Das sind Gedanken an das Übermorgen, bezogen auf den jetzigen Standort der beiden Plattenbauten Vor dem Kapellentor. Einen hat die Wohnungsgesellschaft schon aus der Bewirtschaftung genommen, für den anderen ist das nun auch vorgesehen. Von den 24 Wohnungen seien nur noch sieben belegt, stellt Erdmann fest. Wohnraum, der noch mit Kohle beheizt wird. „Wir sind im Gespräch mit den Mietern.“ Man möchte ihnen neue Wohnungen anbieten und durch weitere individuelle Gespräche Einvernehmen erzielen.

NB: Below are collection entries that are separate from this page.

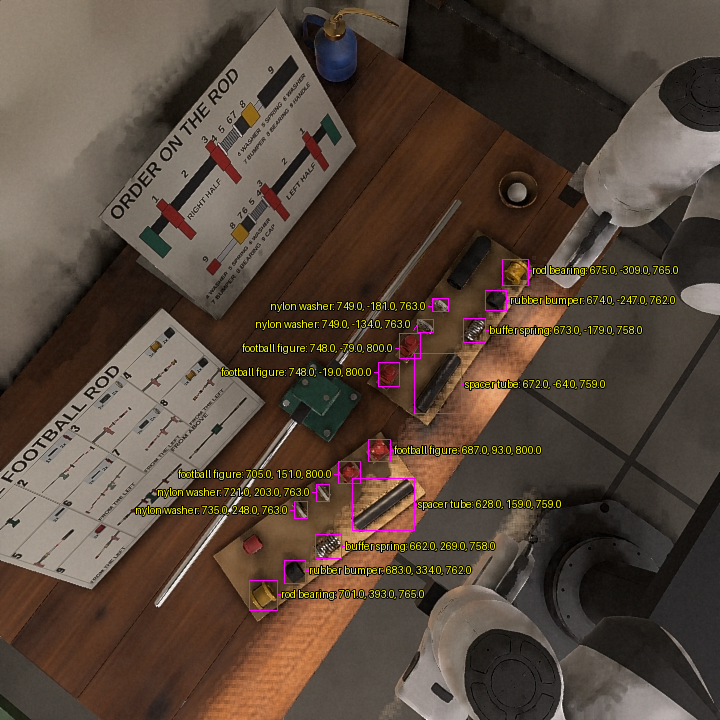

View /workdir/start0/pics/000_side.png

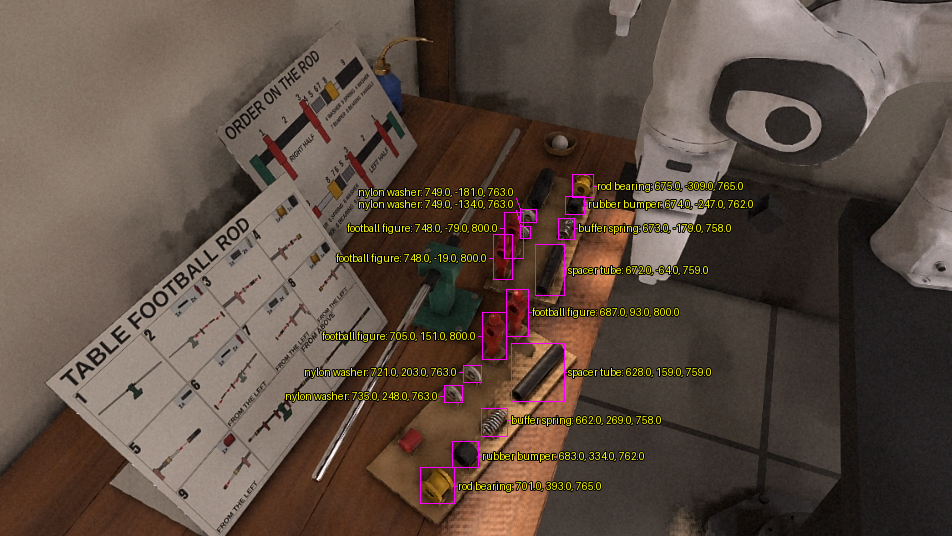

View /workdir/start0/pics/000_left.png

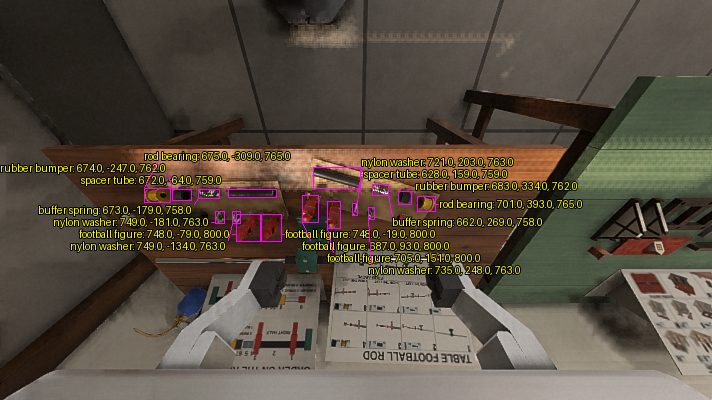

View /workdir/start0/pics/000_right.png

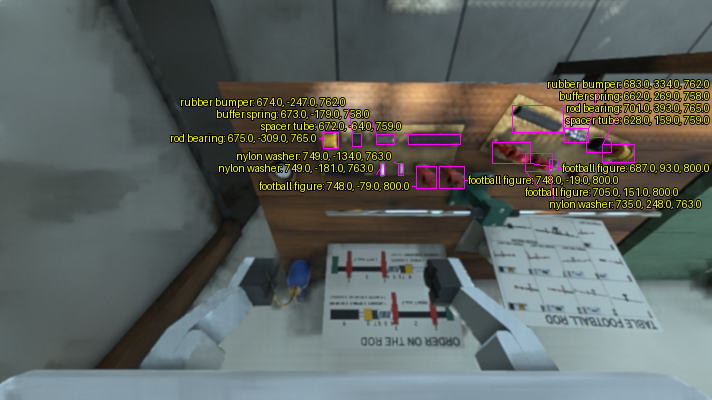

Das Ziel ist ganz klar der Abriss der beiden Gebäude, redet Silvio Erdmann nicht drumherum. Er setzt dabei auf das von der Stadt beantragte Sanierungsprojekt „Bahnhofstraße“, über das dieser Bereich entwickelt werden soll (Volksstimme berichtete am Donnerstag). „Man muss auch an die Zukunft denken.“

Hohe Altschulden belasten noch viele Jahre

Das Geld wird dabei natürlich eine wesentliche Rolle spielen. Abriss ist teuer und müsste gefördert werden, um ihn bezahlen zu können. Erdmann betont, dass trotz großer Vorhaben die laufende Instandhaltung weitergeht. 2017 und voraussichtlich auch 2018 habe das Unternehmen schwarze Zahlen geschrieben, ohne aber einen großen Überschuss zu erwirtschaften. „Wir möchten möglichst viel investieren.“ Darin bestehe Einvernehmen mit dem Gesellschafter, der Stadt Osterwieck. Wenngleich die Altschulden ein Noch-Mehr verhindern. Mehr als ein Drittel aller Verbindlichkeiten seien jene Altschulden aus DDR-Zeiten. „Und die laufen noch viele Jahre“, so Erdmann.